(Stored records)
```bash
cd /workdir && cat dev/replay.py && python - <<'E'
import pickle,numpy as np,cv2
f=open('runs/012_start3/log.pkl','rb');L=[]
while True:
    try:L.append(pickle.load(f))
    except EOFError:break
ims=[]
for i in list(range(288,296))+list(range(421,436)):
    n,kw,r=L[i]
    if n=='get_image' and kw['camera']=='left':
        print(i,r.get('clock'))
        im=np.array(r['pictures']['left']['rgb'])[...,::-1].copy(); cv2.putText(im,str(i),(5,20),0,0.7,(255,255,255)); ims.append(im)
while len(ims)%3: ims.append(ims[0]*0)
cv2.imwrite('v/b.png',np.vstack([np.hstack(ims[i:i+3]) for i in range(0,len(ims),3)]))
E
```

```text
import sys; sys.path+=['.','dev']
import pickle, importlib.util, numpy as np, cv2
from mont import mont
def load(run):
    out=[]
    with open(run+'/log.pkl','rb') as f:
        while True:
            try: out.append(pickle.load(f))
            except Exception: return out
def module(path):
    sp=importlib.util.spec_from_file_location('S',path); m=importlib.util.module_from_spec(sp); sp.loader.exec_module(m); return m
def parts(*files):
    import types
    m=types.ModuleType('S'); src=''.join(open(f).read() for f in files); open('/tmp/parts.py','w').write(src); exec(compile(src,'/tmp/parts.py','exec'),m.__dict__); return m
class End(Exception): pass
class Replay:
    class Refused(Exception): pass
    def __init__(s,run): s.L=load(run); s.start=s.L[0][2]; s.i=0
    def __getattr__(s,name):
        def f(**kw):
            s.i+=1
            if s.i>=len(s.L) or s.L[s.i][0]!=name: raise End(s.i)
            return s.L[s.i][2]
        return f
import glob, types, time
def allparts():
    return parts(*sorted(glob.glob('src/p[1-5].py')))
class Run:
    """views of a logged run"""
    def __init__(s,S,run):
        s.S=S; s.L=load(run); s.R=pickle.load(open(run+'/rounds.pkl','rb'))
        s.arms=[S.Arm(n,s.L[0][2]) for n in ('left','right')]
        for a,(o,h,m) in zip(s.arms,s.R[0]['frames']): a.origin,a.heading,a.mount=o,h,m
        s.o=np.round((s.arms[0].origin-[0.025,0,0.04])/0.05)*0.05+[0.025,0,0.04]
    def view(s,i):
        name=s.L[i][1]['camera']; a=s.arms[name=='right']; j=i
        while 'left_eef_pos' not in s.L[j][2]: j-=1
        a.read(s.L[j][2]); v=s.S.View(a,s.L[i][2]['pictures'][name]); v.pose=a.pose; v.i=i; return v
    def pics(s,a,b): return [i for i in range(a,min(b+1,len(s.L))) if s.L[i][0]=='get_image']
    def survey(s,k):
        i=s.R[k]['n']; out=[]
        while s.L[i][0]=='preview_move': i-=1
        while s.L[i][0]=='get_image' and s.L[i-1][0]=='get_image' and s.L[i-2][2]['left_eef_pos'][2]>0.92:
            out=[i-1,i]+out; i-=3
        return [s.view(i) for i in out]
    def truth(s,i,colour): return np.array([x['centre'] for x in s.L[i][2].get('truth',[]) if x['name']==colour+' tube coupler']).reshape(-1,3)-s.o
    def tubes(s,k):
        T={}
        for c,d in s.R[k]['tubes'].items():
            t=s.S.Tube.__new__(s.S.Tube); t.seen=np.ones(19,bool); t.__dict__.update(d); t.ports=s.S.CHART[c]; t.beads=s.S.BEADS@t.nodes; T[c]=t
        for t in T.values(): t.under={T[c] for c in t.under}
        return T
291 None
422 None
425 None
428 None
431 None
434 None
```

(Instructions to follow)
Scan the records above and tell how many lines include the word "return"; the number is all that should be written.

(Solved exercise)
11